Whether or not it has hurt us and will hurt us in our negotiations with the cap, Deputy Minister McKenzie referred to a comment that Minister Kenney said, and basically he was talking about business immigration streams through provincial nominee programs. What he said was that according to the national evaluation results of provincial nominee programs, business stream immigrants who come through provincial nominee programs do not do as well as those who come through the skilled-worker streams and other streams of nominee programs. Then he went on to comment that there had been problems, particularly in Atlantic Canada, with those streams, and that is correct. Prince Edward Island, Newfoundland and Labrador, New Brunswick, and Nova Scotia have all experienced difficulties with business streams so we have lessons learned.
What we’re very proud about is that our existing streams are doing very well. Deputy Minister McKenzie referred to our own evaluation of our Nominee Program and we see that our retention rates are really going in the right direction; the tax-filer information supports that. Immigrants who are coming through our Nominee Program are working in Nova Scotia, living in Nova Scotia and contributing to the tax base, so we’re very proud of the improvements we’ve made to our Nominee Program. And certainly hard lessons, but we will incorporate the lessons learned from the previous situation.
MR. YOUNGER: Listen, I agree with you that here we have a program that was shut down, as you noted, on July 1, 2006 - and this is sort of exactly the shame of this - then we have, as the deputy mentioned, a federal minister who - you’re probably right - is poorly briefed on the situation, then we have national news and, of course, now the way things go, they go around the world. This all originating from the fact the previous Tory Government, when Jamie Baillie was chief of staff, signed an untendered contract - probably also under bad advice or no advice, it’s unclear - that allowed this to happen.
The deputy had mentioned that we have hit the cap of 500 which is good, except I think everybody here would agree - and I think the Premier has said this, as well, in fairness - that we want that cap to be higher. You have a federal minister who is probably the guy who could raise that cap for us, who thinks that Nova Scotia has a corrupt program or perhaps has more recently had a corrupt program than what is currently accurate. Does the impression that the federal minister has impact the government’s ability to try to get a higher cap? You’re right that we have 500, but we’re not going to solve our immigration issues with 500 people coming in a year. I would hope we all agree that we need to significantly raise that number.

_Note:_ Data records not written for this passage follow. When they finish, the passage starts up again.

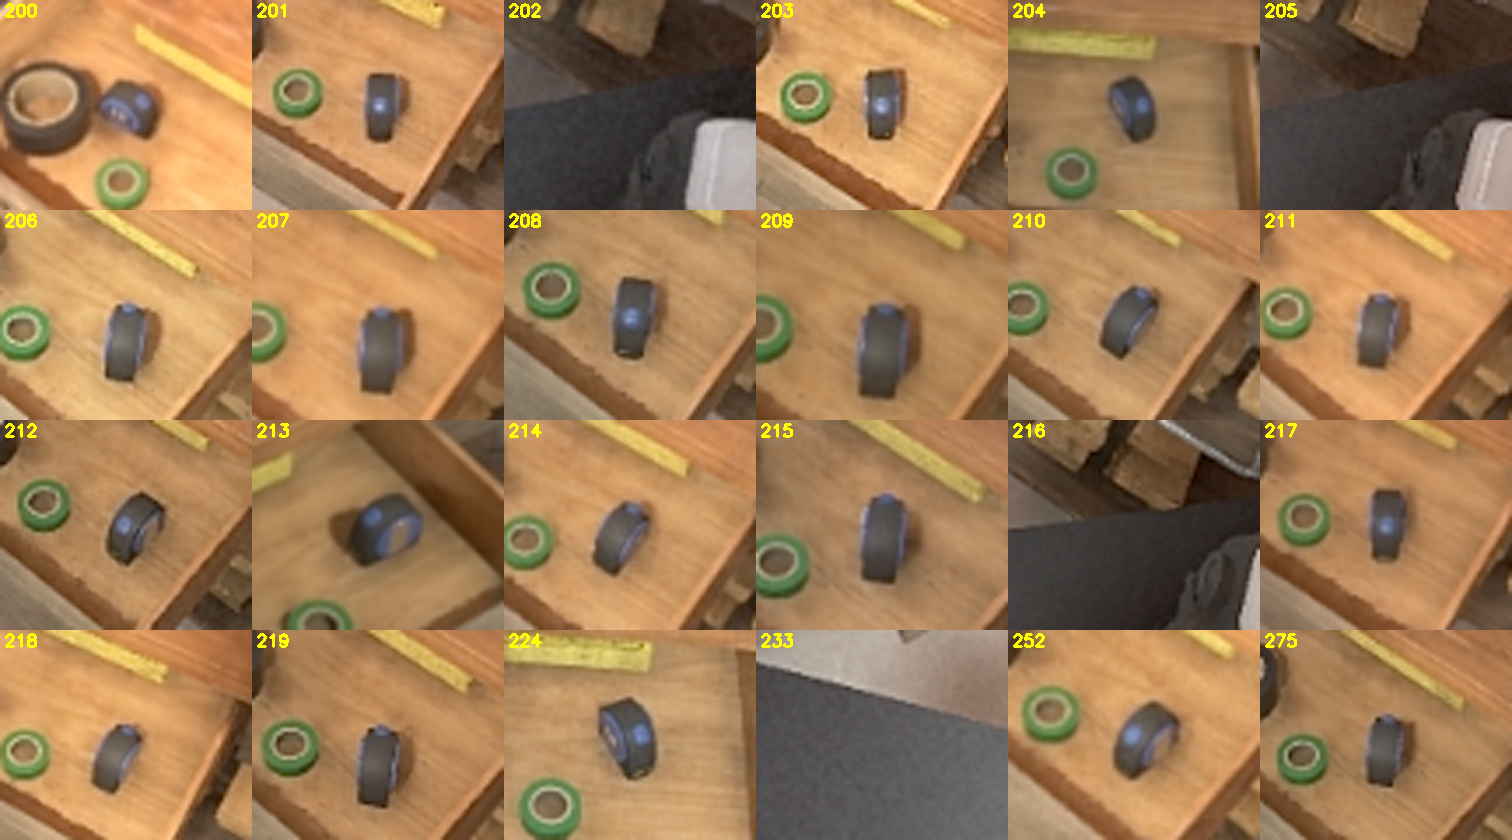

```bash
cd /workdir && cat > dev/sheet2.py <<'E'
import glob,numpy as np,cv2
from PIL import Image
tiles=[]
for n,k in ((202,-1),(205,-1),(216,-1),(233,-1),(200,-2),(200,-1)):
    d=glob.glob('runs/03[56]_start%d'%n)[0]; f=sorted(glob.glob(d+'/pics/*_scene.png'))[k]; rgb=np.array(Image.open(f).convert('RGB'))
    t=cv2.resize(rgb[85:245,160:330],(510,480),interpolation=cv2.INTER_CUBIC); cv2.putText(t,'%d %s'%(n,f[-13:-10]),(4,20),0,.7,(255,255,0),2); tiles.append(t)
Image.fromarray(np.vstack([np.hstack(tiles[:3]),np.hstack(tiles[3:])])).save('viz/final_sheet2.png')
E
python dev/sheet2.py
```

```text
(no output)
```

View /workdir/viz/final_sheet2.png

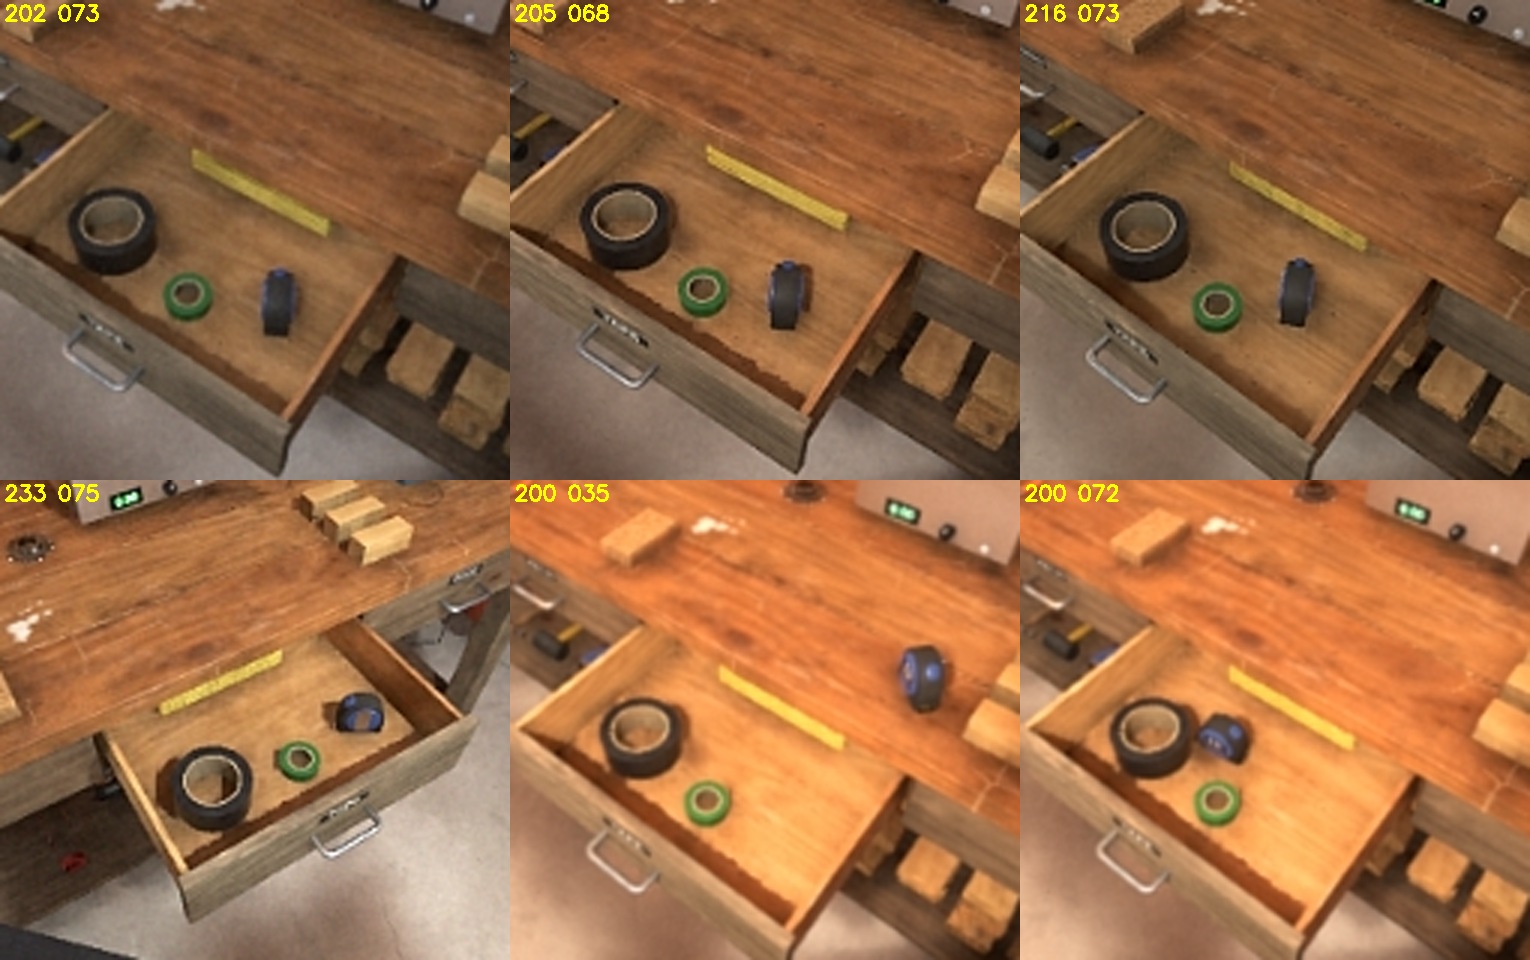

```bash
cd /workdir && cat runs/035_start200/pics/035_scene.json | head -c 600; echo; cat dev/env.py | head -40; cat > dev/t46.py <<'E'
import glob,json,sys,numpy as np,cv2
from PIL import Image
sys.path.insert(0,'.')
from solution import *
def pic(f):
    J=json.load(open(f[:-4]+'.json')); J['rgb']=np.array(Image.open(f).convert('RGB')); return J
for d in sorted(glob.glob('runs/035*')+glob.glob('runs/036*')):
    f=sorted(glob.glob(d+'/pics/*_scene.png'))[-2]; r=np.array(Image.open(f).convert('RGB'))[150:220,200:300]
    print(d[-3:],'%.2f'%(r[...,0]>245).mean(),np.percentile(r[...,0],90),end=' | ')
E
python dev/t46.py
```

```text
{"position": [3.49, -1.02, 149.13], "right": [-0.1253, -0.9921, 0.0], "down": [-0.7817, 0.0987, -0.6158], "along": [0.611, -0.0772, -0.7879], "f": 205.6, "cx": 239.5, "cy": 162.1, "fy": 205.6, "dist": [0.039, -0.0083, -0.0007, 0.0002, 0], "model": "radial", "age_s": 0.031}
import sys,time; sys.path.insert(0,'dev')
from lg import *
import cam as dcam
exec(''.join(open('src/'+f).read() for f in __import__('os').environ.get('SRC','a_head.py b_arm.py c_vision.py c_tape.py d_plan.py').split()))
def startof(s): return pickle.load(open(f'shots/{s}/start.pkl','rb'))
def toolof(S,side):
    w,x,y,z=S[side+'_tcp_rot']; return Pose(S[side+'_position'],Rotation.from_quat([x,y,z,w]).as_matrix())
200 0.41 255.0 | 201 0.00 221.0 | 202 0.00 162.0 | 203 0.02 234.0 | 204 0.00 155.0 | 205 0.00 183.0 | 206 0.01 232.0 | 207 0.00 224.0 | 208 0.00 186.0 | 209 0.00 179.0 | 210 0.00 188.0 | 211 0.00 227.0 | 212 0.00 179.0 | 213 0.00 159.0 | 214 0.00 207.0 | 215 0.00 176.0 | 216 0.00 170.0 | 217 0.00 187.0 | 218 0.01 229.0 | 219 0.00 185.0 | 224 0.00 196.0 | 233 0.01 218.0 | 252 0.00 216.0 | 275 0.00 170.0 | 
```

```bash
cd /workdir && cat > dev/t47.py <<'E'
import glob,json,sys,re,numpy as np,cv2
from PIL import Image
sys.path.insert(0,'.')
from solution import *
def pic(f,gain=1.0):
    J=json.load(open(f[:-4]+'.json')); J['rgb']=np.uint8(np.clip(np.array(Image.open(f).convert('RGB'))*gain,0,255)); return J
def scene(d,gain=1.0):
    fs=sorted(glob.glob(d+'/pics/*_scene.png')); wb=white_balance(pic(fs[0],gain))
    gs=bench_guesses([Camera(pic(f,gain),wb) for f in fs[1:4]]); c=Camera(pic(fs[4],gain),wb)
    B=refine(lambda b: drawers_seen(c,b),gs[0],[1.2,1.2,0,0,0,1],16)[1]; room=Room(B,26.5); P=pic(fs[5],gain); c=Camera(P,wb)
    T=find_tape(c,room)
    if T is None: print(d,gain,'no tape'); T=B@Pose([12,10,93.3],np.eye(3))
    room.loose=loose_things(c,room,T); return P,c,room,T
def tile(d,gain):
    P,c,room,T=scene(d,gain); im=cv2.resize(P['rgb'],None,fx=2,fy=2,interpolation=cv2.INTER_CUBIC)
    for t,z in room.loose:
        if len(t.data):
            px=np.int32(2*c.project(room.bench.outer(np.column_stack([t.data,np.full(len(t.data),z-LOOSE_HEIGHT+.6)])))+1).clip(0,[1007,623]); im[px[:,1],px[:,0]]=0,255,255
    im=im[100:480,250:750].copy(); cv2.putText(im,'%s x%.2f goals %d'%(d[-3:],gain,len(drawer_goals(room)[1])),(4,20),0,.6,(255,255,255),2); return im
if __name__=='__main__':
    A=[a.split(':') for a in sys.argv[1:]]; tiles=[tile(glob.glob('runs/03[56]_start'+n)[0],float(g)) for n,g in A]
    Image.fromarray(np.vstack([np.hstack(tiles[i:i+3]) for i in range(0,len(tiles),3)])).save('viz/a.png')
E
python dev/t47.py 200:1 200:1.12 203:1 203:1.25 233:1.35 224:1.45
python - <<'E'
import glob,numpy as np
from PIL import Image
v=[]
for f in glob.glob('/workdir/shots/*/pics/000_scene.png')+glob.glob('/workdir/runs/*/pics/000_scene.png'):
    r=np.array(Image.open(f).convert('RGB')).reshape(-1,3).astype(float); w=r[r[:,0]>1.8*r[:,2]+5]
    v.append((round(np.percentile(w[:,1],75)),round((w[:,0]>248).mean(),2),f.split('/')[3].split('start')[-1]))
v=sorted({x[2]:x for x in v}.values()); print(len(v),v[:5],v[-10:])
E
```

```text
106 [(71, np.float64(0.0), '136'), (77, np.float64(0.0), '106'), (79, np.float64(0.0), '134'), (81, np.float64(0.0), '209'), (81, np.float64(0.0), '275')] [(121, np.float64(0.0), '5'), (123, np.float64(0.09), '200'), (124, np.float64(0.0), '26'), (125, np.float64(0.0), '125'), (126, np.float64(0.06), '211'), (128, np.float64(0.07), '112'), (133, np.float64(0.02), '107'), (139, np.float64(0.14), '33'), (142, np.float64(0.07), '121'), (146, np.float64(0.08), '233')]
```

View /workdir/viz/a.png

MS. MILLS: Let me just clarify that there is a cap on all provinces and territories, so the cap is just not on Nova Scotia. I just want to explain a little bit, the federal government sets the levels each year through Parliament and the levels have been between 240,000 and 265,000 immigrants who come as permanent residents to Canada every year. That bottom line is made up of all of the streams, so the federal skilled-worker stream, the federal business streams, live-in caregivers, provincial nominees and humanitarian, compassionate refugee program and family reunification. Each and every one of those substreams has a cap, it’s not just provincial nominee programs.
What has happened in the last number of years is that nominee programs have grown exponentially, so there has been great growth across the country in nominee programs. The trade-off that the federal government has made was to lower the federal skilled worker stream numbers. The bottom line didn’t change but they made a trade-off, so fewer federal skilled workers were being processed, to allow for that growth in the Nominee Program.
Subsequent to that, the wait lists for those federal skilled workers in the queue has grown. So the federal minister is looking at a situation where he needs to expedite the processing time for the federal skilled workers. Their processing time is up to four years at the moment. What he said is, we’re going to cap these other streams in order to allow us to catch up on the federal skilled workers stream.
Now this is important to Nova Scotia because our landings are actually declining in the last three years. Part of the reason is that Nova Scotia was getting a good percentage of federal skilled workers, so we want the processing of the federal skilled workers class to proceed exponentially as well but we also feel that the overall bottom line needs to be increased to allow for more room for nominee programs across the country to grow.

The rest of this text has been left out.